If you struggle with shooting creativity, you are not alone. The creative mind is somewhat like riding a roller-coaster while blindfolded. There are twists, turns, highs, and lows, and you never quite know when they are coming.
Life On The Shooting Creativity Roller-Coaster
During those highs of shooting creativity, you may well be going out shooting at every possible hour to shoot. You may capture everything and anything you see. However, you may also be increasingly disappointed with the results when you get home. That’s not to say the images are bad, but you are becoming so desensitized to seeing them you feel unenthusiastic about them.
That can begin the downturn in the creative cycle. A reluctance to go out and shoot. A feeling that having given your best, your best is not good enough. You go into a photographic hibernation where you sometimes cannot even look at a camera.

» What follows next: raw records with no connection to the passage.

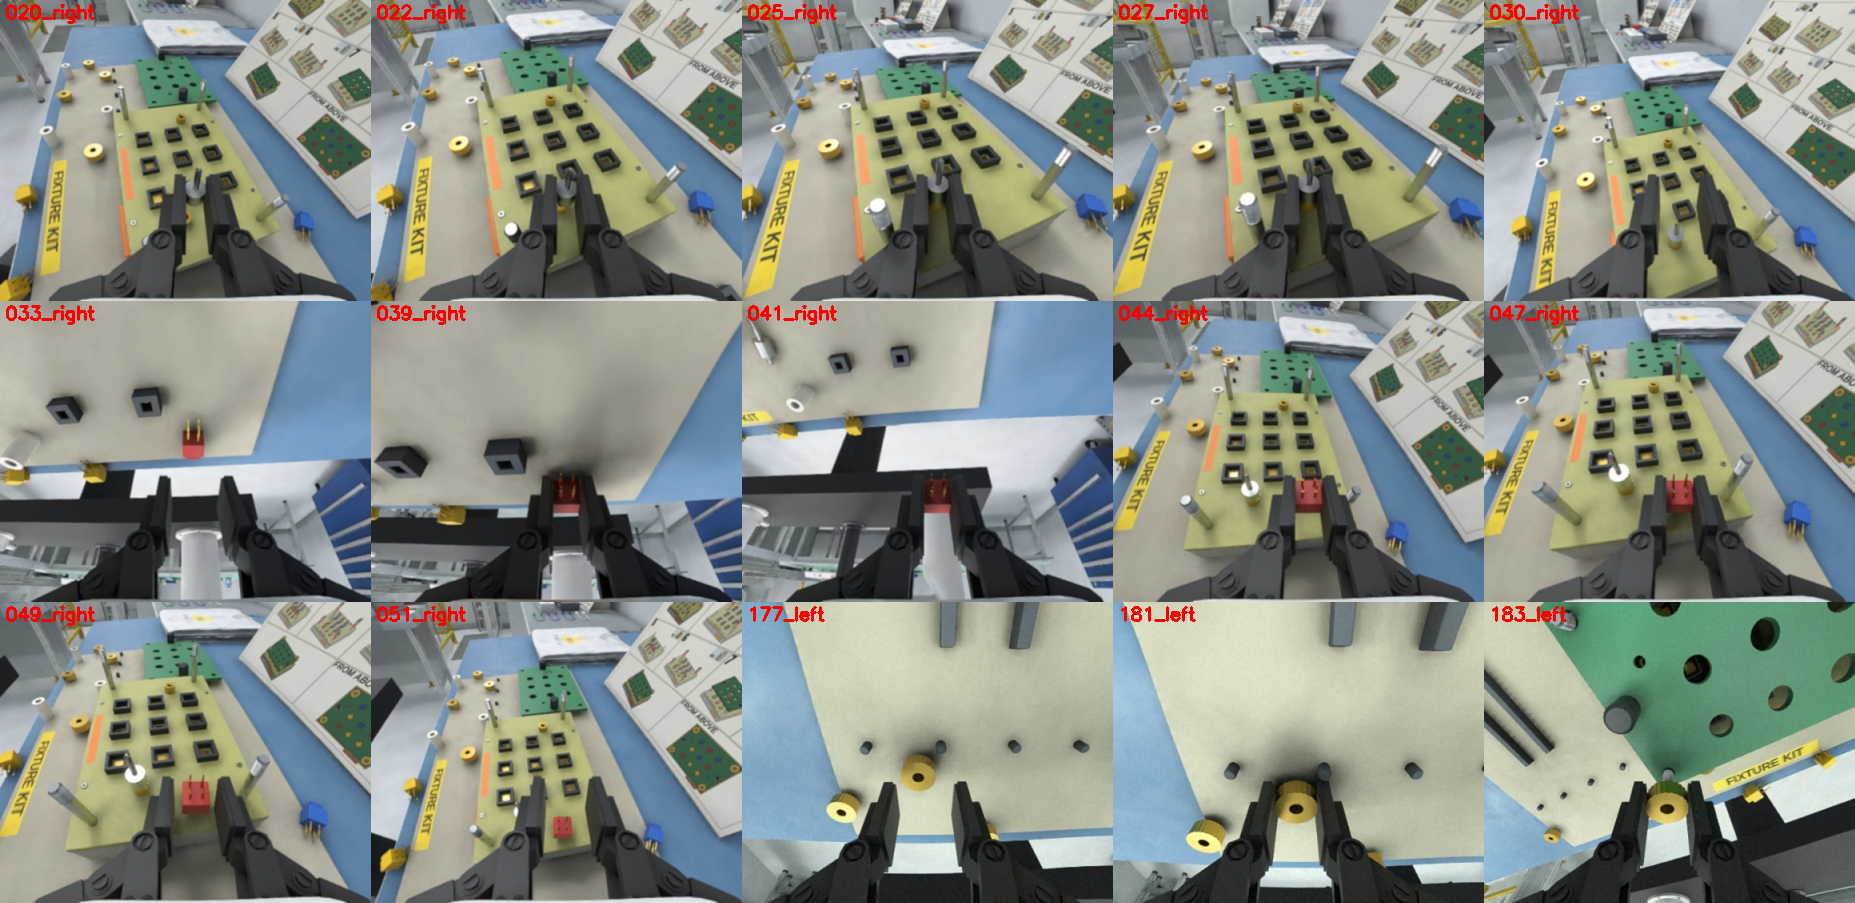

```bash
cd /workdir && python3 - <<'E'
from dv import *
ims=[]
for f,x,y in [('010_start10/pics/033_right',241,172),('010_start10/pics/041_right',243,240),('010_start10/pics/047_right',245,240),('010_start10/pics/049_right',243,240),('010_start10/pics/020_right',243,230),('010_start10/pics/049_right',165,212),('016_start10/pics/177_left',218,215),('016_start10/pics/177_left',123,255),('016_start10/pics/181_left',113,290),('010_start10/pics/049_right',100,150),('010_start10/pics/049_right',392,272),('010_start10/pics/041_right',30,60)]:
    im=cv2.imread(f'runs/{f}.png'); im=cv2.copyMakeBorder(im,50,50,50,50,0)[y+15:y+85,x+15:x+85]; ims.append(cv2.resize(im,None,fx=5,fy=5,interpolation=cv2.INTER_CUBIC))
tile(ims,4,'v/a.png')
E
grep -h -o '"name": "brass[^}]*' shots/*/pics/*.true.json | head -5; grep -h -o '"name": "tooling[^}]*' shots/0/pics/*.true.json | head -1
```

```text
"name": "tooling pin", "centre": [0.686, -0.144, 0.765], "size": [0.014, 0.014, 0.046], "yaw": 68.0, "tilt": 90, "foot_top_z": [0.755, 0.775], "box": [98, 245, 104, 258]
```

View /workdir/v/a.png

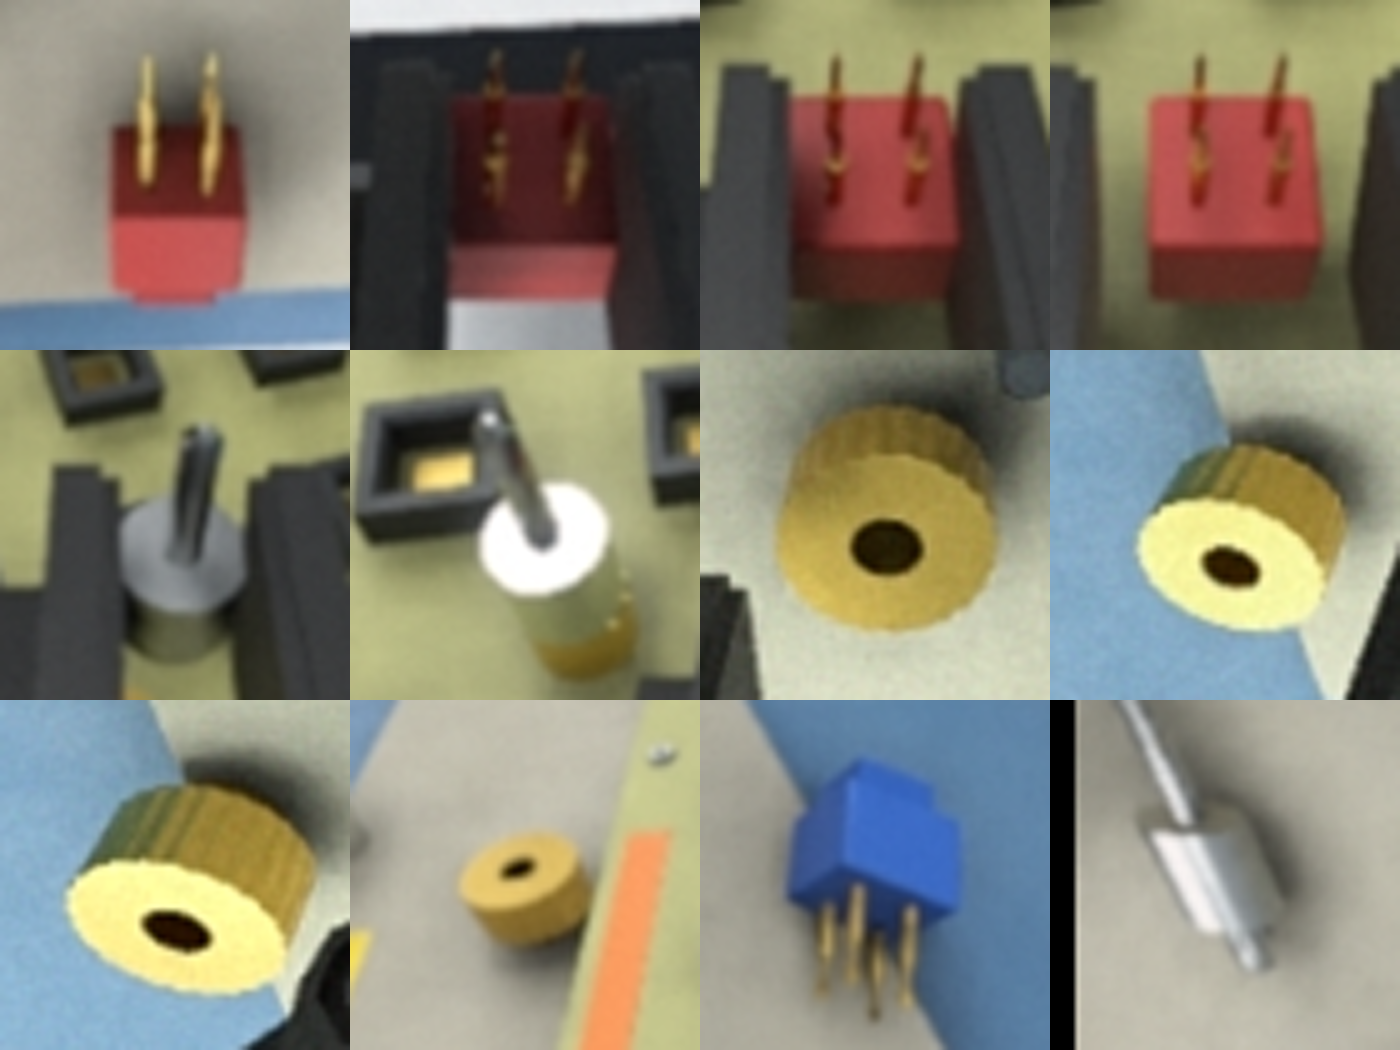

Over time the urge for creativity slowly returns, and you take baby steps back into your photography, eventually hitting the peak of the roller-coaster of creativity. And so the cycle continues. So how do we break out of that cycle and boost our photographic mojo?
Regular Shooting Boosts Creativity
Creative photography requires regular and consistent shooting, much like any other artistic endeavor. There are additional benefits beyond boosting creativity to shooting regularly rather than in cycles. These include improving your familiarity with your camera, understanding and improving your technical skills, and the positive effect it can have on mental well-being.
Shooting regularly will force you to think beyond your simple ideas. You will have to develop new, more creative ways to shoot. It will force you to experiment beyond your standard genres, pushing your photographic boundaries. In short, it helps flatten out the roller-coaster of creative shooting. So why once a week?
Shooting Once A Week To Improve Creativity
Most of us have busy lives. We may have full-time jobs; we may be retired but with other responsibilities. Once a week is an achievable routine for most people.
If you attempt to shoot several times per week, you put undue pressure on yourself to get amazing photos and risk putting yourself firmly back on the shooting roller-coaster.
If you shoot once a month, many things you have learned or been inspired by may have been forgotten.
Shooting creatively once a week is an ideal frequency. We tend to know what things we have to do on a weekly basis. Ideally, you will set aside a specific day as your shooting day. It does not have to be the whole day. If you shoot for 8 hours solid, you are as much at risk of creative burnout as if shooting a couple of hours daily. Two to three hours is ideal. One location, pre-planned, is even better.
With a location in mind, think of some styles that you might want to try at that location. Perhaps experimentation with long exposure. Maybe shooting with black and white in mind. Sometimes it's also very much worth taking a photography day just to expand your own shooting creativity rather than pushing new boundaries.
One of the ways to motivate yourself to shoot once a week is to find inspiration in others. If you have peers whose creativity you admire, try shooting a similar image style to theirs. Alternatively, join photography groups, both online and off. Many local areas have Facebook groups dedicated to photography, and many of them meet up in real life to chew the fat and even shoot. They can be a great inspiration in finding local shooting hotspots.
Whatever you decide to shoot, have some goals and challenges that will push you creatively. Having goals will help push back against any mental obstacles you might throw in the way of once-a-week shooting.
Avoiding Mental Obstacles To Shooting Creativity
While shooting once a week sounds like a very achievable way to boost creativity, it is still easy to build barriers to it. Chief among them is not having time and the weather. If time is an issue to your shooting creativity, then you can simply tone down your photography plans a little. You don’t have to go out to shoot, there are plenty of indoor photogenic subjects to which you can dedicate 30 minutes to.
Pets are a great subject. Culinary delights from your kitchen, even raindrops rolling down the living room window, can be extraordinary images. If you struggle to get the primary camera out, shooting with a smartphone is just as beneficial to your creativity.
Weather can be a big turn-off to shooting, especially if you are on a schedule. However, dull, flat, poor weather doesn’t have to mean poor photography. Aside from shooting indoors, you can go out with the idea of shooting in black and white. Perhaps, if it’s raining, try to shoot reflections of city lights on wet pavements. There are always opportunities for shooting creatively, regardless of the weather.
Fear of failure is another potential trapdoor. Remember the low of the roller-coaster when you have become desensitized to your images? That can lead to fear of failure in your creativity. The best way to get past this is to mentally accept that not every photographic shoot will be a good one. You will have bad days and bad shoots. If you accept that, it’s fairly easy to pick yourself up and do better on the next week's shoot.
Photography will always have its ups and downs in shooting creativity. By setting yourself a defined yet achievable schedule in which to go out and take photos, you will lessen the impact of the low points but also lessen the impact of the highs.
It will give you a more balanced, centered view of your abilities and a great platform in which to improve those abilities.